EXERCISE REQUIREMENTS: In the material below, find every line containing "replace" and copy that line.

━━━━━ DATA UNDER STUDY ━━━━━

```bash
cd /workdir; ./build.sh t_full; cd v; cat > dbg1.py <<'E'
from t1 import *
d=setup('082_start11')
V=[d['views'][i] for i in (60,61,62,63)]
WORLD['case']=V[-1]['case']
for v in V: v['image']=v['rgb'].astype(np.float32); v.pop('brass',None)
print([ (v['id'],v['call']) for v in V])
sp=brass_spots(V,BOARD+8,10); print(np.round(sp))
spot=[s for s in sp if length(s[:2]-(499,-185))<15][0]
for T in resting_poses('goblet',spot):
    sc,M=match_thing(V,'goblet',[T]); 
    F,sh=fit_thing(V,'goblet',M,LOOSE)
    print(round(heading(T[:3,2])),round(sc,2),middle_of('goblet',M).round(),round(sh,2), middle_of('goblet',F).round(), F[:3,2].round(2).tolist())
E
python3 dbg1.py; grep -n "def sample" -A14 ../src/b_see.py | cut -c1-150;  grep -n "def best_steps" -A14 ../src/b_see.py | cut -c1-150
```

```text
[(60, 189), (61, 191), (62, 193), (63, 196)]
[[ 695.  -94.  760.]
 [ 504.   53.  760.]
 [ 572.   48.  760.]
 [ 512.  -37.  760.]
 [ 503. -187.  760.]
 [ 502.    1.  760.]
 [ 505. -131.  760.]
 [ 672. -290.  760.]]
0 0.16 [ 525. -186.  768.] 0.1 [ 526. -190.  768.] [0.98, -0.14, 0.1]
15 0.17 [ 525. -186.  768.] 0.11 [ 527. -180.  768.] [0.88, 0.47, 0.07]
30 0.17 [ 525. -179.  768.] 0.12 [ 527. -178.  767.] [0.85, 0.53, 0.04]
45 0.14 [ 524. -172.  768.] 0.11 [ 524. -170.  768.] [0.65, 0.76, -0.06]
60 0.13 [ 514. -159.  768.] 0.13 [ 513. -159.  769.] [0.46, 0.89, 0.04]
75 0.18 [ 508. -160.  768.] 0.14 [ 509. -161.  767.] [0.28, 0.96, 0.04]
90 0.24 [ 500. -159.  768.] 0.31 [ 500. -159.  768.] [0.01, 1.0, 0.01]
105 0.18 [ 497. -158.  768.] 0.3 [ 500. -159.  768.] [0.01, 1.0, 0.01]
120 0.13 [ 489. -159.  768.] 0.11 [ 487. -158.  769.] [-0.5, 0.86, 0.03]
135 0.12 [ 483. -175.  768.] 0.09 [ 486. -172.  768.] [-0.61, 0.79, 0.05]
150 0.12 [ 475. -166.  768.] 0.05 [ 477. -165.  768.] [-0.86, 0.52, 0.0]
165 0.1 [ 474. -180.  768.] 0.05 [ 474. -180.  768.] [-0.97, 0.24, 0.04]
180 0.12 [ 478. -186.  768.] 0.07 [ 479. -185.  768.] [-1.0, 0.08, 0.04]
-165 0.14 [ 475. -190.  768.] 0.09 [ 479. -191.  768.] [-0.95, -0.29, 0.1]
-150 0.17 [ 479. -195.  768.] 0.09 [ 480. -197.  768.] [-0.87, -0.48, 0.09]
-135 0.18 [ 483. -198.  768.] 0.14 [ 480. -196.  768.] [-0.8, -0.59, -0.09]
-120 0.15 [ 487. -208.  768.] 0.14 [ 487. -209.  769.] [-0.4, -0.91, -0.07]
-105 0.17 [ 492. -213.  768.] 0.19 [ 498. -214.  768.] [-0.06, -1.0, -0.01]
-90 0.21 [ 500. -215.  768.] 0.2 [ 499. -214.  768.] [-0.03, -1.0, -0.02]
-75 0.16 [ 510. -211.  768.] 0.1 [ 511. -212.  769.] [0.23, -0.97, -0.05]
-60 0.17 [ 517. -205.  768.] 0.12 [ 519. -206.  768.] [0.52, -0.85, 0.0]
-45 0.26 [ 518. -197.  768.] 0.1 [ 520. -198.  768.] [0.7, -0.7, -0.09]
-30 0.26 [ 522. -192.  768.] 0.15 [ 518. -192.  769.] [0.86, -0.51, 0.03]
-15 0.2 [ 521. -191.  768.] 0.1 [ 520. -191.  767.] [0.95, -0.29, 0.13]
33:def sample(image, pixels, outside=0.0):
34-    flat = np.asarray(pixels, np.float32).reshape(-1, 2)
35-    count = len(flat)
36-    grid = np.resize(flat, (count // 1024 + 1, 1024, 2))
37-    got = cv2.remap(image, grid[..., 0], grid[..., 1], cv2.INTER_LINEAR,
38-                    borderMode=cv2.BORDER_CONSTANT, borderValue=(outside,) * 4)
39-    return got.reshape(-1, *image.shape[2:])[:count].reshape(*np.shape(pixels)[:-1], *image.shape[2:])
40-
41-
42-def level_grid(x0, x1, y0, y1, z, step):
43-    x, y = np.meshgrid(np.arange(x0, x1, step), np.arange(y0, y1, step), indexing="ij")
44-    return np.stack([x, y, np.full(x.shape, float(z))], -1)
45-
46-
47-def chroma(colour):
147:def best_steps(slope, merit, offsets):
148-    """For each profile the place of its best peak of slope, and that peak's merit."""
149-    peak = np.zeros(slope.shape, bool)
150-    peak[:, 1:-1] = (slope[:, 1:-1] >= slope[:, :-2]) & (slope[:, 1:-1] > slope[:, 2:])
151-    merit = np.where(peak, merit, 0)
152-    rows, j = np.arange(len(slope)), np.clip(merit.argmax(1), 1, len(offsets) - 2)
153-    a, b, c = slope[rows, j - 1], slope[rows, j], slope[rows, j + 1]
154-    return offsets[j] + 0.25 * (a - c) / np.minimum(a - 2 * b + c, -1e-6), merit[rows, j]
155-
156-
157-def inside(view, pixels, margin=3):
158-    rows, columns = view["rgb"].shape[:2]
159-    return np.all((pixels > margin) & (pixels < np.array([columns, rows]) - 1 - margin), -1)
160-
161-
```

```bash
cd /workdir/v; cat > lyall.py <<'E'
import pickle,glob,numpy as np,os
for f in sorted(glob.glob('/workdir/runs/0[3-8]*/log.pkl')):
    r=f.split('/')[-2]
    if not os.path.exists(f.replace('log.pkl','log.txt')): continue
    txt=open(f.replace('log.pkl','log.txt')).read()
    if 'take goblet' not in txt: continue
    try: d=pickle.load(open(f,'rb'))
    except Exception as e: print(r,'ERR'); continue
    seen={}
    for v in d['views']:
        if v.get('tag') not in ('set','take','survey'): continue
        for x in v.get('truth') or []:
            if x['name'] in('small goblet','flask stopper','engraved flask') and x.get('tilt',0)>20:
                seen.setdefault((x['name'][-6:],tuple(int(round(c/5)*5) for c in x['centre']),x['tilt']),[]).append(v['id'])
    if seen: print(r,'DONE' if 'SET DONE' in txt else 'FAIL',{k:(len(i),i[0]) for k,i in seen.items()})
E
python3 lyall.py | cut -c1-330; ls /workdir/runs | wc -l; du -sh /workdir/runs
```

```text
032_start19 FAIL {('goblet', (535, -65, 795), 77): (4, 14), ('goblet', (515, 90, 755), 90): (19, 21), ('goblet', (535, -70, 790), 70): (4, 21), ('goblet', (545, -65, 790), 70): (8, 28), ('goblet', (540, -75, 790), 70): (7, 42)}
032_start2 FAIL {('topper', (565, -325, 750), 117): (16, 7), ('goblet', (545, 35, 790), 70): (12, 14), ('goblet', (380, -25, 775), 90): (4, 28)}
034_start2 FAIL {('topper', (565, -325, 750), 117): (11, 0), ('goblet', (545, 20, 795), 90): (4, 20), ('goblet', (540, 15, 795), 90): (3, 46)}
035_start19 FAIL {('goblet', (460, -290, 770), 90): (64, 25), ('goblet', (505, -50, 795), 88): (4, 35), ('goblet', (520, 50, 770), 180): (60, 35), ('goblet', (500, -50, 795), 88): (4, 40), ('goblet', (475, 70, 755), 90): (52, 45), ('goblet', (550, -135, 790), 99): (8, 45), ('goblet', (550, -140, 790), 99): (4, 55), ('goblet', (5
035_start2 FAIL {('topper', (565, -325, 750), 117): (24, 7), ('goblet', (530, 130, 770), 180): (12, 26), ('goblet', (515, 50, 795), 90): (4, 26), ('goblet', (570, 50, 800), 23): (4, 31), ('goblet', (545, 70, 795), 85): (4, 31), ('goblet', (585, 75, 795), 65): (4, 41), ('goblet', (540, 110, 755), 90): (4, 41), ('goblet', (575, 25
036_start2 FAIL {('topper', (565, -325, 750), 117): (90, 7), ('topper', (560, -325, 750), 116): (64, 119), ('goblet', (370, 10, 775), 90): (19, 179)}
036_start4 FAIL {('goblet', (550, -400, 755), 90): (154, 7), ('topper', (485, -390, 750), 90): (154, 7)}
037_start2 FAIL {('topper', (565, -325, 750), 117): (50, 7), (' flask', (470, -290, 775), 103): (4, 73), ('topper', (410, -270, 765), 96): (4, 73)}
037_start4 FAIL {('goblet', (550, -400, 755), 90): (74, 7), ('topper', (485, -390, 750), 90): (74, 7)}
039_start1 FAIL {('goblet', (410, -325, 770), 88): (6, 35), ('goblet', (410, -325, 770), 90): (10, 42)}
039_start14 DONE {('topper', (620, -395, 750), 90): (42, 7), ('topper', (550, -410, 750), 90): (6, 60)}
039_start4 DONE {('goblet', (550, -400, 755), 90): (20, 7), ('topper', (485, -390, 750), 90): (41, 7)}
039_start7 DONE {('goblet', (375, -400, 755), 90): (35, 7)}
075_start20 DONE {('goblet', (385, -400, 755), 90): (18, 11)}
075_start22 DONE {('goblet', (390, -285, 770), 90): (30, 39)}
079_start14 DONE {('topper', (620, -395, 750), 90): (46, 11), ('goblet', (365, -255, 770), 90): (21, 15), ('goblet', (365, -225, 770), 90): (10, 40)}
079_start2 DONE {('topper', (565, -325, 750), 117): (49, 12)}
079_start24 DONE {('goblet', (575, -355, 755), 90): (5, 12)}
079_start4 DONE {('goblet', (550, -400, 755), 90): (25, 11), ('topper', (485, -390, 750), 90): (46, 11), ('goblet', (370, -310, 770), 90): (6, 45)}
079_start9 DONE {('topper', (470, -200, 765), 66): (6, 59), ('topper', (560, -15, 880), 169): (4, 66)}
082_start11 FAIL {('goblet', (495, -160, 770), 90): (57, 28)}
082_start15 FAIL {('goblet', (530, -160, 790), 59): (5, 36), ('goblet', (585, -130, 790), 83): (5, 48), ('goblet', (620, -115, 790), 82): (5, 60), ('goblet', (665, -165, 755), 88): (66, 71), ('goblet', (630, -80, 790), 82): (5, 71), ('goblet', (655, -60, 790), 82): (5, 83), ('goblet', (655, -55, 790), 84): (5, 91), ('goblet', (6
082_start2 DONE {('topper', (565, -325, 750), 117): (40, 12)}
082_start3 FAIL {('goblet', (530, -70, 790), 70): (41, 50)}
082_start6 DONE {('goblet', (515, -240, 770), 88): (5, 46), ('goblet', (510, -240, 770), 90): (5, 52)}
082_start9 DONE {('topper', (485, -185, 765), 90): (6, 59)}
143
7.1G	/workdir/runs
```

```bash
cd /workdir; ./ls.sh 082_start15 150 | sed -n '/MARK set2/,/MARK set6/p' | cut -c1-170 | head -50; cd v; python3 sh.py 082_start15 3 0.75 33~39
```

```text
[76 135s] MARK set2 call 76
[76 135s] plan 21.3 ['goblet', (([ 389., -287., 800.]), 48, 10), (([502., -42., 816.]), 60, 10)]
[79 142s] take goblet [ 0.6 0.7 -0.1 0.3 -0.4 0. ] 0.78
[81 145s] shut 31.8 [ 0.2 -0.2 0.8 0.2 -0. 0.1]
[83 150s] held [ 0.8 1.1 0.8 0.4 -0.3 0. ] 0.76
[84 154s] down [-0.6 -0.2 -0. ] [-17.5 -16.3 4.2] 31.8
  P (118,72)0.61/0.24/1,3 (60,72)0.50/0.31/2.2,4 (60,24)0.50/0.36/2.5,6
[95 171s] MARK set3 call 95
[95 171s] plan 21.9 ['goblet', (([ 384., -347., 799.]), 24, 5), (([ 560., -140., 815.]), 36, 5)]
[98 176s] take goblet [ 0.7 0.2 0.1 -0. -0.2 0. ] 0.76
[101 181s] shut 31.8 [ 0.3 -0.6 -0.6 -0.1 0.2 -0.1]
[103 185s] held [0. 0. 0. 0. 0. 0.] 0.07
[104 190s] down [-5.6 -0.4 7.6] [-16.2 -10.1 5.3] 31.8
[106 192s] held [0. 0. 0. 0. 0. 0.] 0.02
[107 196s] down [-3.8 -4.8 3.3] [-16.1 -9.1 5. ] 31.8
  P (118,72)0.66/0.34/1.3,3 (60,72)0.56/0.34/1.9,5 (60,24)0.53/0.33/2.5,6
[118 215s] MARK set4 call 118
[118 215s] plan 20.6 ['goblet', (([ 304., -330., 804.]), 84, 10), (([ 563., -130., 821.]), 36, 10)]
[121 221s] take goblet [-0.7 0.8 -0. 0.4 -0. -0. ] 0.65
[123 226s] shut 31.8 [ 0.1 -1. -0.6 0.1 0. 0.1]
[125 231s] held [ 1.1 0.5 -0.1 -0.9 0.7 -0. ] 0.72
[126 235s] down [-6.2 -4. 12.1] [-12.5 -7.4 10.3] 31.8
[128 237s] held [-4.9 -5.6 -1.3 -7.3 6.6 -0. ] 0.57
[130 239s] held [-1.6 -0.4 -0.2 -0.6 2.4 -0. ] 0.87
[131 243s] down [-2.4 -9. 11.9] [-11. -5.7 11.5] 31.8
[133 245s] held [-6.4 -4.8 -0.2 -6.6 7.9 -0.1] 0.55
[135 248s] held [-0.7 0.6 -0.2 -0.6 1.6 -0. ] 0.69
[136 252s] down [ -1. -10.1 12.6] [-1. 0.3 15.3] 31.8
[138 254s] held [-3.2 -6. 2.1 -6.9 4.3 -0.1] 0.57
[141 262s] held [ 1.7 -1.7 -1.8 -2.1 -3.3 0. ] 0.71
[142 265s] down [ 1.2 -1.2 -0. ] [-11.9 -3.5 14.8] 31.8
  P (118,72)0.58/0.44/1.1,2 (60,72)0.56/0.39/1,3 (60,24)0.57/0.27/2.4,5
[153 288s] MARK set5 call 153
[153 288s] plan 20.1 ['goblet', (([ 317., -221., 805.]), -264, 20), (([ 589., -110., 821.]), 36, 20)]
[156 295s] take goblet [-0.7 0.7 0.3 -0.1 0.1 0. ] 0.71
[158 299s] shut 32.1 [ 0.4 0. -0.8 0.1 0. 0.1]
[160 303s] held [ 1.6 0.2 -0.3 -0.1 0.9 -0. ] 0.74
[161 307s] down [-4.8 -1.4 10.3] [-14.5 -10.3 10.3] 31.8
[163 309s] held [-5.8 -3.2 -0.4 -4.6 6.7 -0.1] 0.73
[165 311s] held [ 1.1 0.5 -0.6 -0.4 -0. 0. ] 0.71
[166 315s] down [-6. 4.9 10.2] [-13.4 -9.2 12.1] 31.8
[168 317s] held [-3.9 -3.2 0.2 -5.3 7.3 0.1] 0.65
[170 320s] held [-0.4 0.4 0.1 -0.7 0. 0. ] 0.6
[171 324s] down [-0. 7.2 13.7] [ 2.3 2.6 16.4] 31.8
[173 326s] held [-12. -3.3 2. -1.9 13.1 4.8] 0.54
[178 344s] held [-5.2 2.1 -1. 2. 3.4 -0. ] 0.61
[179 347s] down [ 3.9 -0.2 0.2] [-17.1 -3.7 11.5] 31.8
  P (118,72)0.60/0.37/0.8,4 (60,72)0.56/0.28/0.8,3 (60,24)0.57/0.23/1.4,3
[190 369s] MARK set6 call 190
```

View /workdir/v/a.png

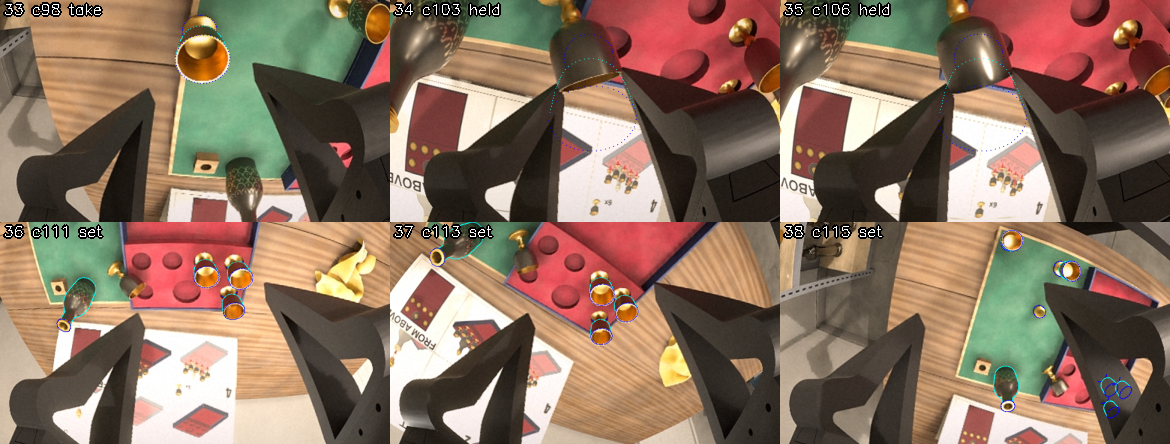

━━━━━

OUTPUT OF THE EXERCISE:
    if not os.path.exists(f.replace('log.pkl','log.txt')): continue
    txt=open(f.replace('log.pkl','log.txt')).read()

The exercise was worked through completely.